Saška Sokolov

Personal information
- National team: Serbia
- Born: 15 May 1995 (age 31) Pirot, FR Yugoslavia

Sport
- Country: Serbia
- Sport: Javelin throw
- Disability class: F46

Medal record
Women's para athletics
Representing Serbia
World Championships
| Silver medal – second place | 2023 Paris | Shot put F46 |
| Silver medal – second place | 2023 Paris | 200 m T47 |
| Silver medal – second place | 2024 Kobe | Javelin throw F46 |
| Silver medal – second place | 2024 Kobe | 100 m T47 |
| Bronze medal – third place | 2024 Kobe | 200 m T47 |

= Saška Sokolov =

Serbian Paralympic athlete (born 1995)

Saška Sokolov (born 15 May 1995) is a Serbian athlete who competed for her nation in the javelin throw at the 2016 Summer Paralympics, and 2020 Summer Paralympics.

==Career==
Saška Sokolov was born in Pirot, Serbia, the daughter of football coach Sasha Sokolov. As a child, she began to participate in football, but as Pirot did not have a women's team, she switched to handball where she played for ŽRK Pirot. In 2013, she moved to Belgrade, where she attended the Faculty of Special Education and Rehabilitation. She had moved to the capital to study defectology. While there, she took up javelin throw, and became Junior European Champion within three months. She also won the gold medal in the shot put. Within a year, she had qualified for the 2016 Summer Paralympics with a personal best throw of 34.8 m.

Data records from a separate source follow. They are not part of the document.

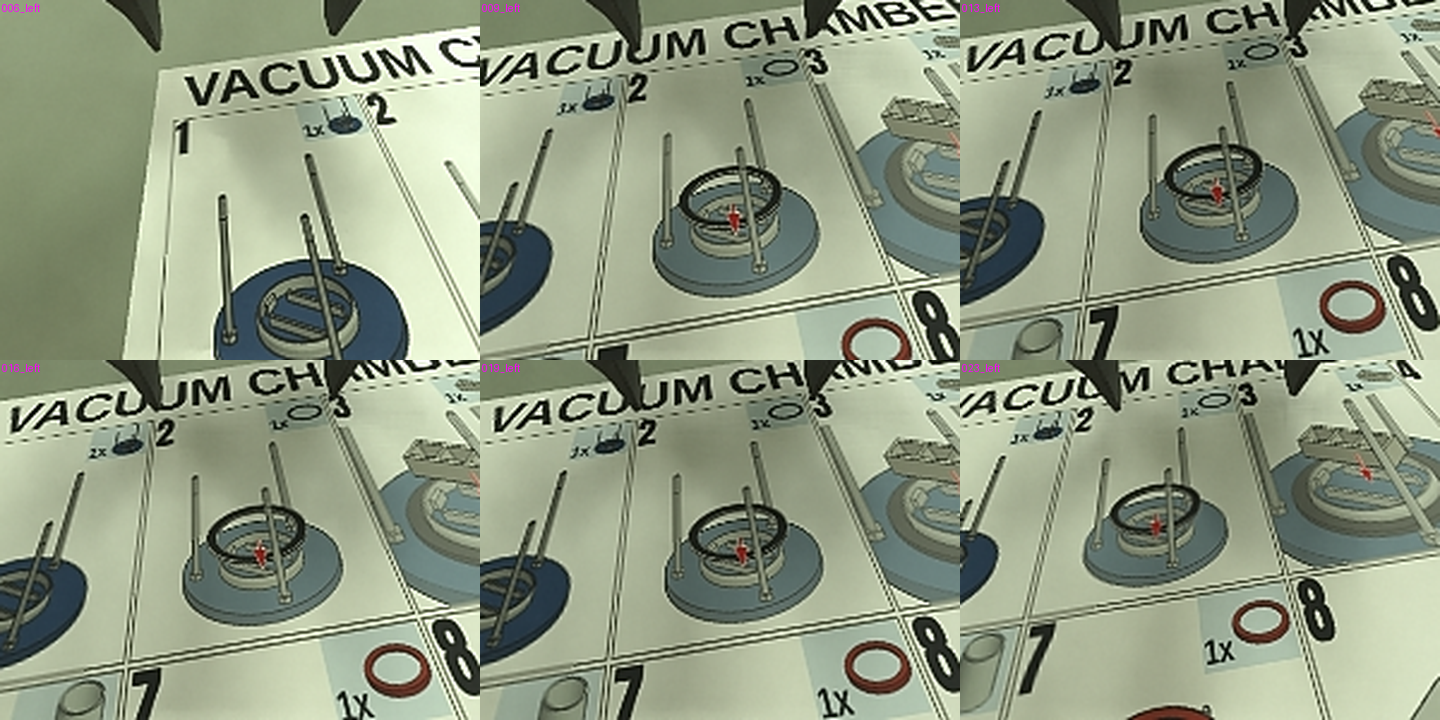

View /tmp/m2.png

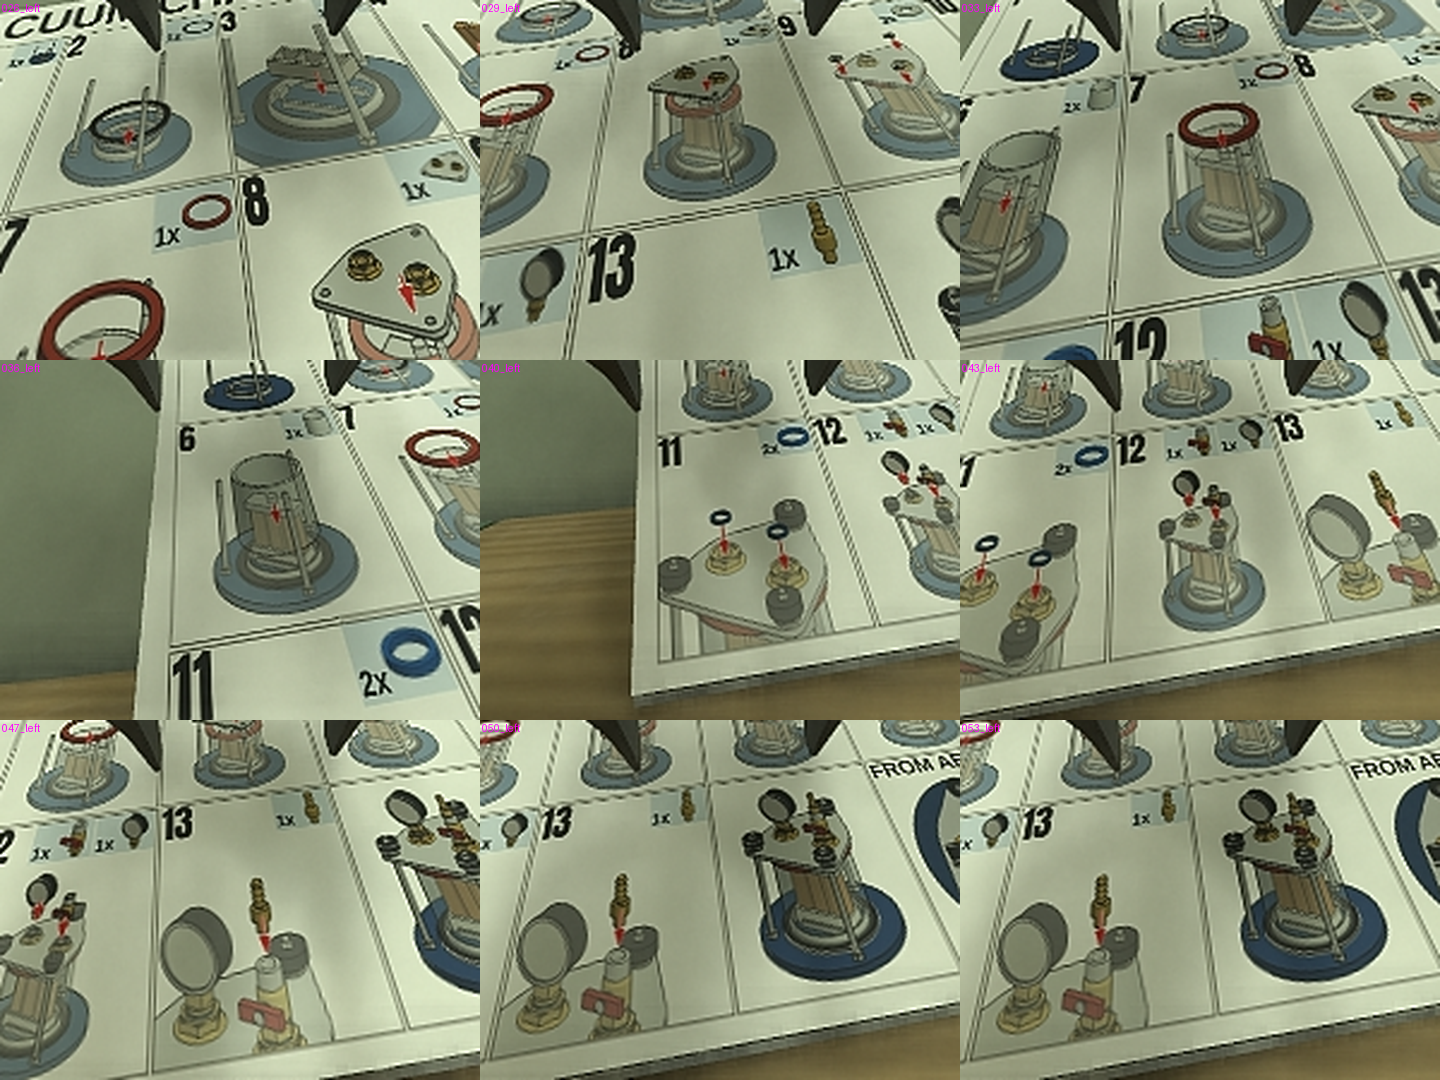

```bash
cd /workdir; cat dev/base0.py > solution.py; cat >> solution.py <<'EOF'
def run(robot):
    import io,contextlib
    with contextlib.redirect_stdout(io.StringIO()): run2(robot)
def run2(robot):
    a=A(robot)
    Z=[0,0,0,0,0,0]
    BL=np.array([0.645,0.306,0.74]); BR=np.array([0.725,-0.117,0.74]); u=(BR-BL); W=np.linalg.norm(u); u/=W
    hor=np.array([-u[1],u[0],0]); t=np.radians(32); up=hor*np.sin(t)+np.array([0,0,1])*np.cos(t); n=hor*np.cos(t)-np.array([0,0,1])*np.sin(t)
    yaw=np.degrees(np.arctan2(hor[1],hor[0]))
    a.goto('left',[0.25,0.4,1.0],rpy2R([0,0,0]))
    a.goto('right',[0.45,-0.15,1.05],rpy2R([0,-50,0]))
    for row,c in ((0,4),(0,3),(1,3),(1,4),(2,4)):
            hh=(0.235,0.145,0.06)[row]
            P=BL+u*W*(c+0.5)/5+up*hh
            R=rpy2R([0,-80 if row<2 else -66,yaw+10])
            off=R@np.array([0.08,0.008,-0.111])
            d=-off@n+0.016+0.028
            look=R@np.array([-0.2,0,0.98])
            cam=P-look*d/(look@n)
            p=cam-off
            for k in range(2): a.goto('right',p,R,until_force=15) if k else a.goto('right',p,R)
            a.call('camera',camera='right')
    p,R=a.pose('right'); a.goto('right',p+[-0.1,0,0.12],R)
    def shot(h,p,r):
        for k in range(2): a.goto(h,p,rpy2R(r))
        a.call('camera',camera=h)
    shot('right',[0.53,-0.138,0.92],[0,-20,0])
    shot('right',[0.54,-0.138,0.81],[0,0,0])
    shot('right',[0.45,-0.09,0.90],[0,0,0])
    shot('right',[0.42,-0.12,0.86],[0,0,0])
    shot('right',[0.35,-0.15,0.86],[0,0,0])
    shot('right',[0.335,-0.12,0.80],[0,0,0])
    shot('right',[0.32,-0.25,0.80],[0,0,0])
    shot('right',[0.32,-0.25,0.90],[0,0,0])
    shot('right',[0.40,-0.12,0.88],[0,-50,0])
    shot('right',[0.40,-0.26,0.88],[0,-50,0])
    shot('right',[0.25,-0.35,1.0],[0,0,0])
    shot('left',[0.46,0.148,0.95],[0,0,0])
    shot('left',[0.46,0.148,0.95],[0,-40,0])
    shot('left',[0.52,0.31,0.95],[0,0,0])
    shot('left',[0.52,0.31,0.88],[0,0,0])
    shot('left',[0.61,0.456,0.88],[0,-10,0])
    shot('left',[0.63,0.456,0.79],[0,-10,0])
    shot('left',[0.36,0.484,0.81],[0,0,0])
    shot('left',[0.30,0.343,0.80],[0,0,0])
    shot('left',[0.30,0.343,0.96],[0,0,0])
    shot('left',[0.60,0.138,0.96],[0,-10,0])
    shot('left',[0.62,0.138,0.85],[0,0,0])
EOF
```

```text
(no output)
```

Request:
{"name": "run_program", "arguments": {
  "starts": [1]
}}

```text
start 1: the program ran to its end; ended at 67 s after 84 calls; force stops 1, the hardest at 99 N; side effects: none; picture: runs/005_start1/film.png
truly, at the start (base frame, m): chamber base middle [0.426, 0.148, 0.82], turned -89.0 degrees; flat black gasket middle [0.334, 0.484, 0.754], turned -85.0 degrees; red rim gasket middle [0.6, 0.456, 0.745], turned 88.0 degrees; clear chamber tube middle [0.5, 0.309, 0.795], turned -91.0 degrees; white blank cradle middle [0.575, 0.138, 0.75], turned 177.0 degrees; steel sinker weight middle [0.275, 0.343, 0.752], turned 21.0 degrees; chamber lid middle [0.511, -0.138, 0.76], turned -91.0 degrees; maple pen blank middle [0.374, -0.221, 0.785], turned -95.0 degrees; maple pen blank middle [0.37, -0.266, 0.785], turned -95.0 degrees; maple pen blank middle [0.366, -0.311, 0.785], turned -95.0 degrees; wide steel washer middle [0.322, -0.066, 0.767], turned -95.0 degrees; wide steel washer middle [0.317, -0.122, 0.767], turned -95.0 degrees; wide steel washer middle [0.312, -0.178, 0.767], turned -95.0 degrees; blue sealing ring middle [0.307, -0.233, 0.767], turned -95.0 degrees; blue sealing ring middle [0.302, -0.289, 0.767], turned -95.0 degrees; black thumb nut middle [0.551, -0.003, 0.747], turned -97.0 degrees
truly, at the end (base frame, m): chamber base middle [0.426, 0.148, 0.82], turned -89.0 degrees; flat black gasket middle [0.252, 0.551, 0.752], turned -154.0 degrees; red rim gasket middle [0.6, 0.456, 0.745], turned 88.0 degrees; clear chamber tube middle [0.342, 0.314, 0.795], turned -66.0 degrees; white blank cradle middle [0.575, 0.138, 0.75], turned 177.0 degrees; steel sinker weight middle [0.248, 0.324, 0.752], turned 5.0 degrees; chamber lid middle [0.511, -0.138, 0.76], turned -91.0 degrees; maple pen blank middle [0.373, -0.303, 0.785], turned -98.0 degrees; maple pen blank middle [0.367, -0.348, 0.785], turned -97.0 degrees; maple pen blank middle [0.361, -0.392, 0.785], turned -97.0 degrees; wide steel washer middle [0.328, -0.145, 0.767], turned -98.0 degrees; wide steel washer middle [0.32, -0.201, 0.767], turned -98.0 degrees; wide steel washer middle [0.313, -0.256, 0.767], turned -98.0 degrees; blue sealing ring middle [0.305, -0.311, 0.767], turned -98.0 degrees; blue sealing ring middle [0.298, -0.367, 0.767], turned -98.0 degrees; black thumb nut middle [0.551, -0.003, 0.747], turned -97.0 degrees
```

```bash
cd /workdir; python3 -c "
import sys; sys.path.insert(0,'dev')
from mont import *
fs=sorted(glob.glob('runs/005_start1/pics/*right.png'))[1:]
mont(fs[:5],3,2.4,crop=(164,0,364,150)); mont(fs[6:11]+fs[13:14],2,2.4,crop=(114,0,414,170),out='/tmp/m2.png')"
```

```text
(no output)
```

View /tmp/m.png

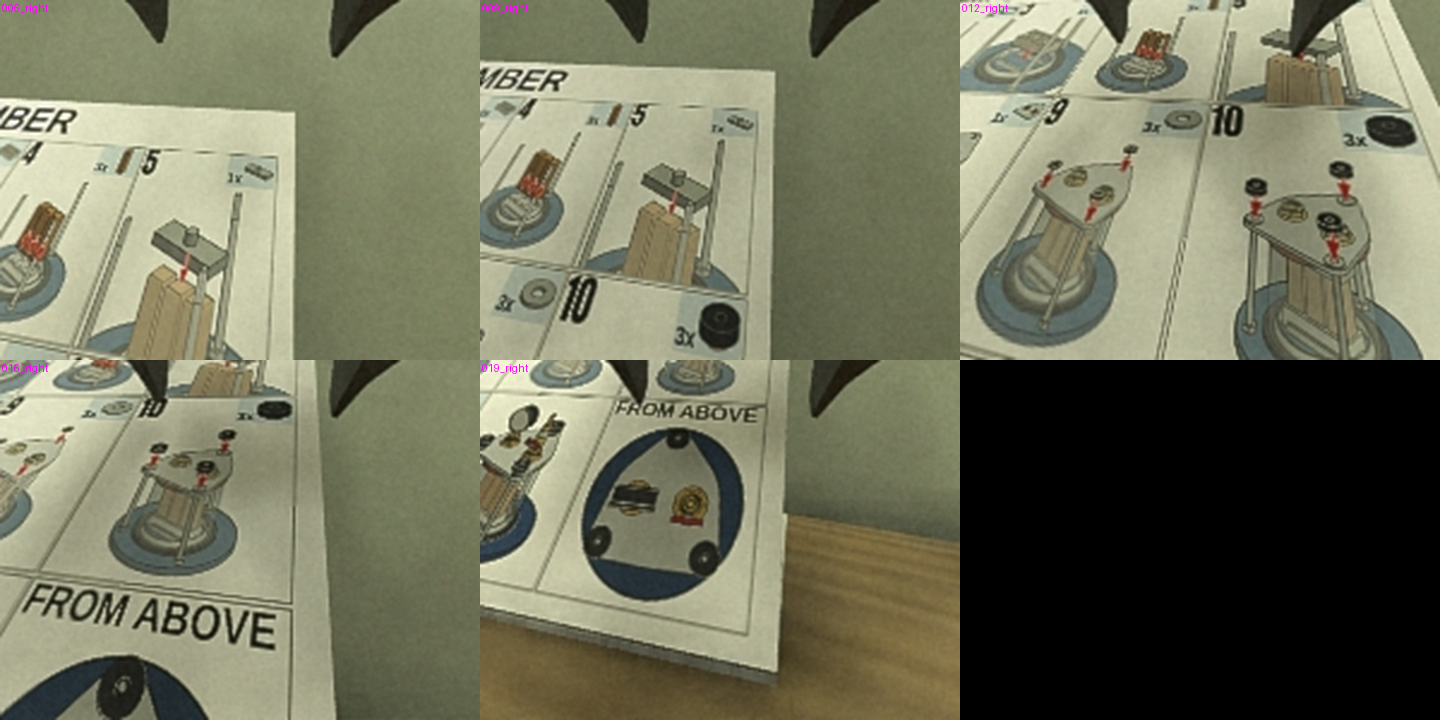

While at the 2016 Games, she was one of the youngest competitors. Sokolov competed in the F46 class of the women's javelin throw where she finished in sixth place with a longest throw of 33.26 m. She afterwards spoke of her desire to win the event at the 2020 Summer Paralympics in Tokyo, Japan.

She competed at the 2018 European Championships, where she won a bronze medal.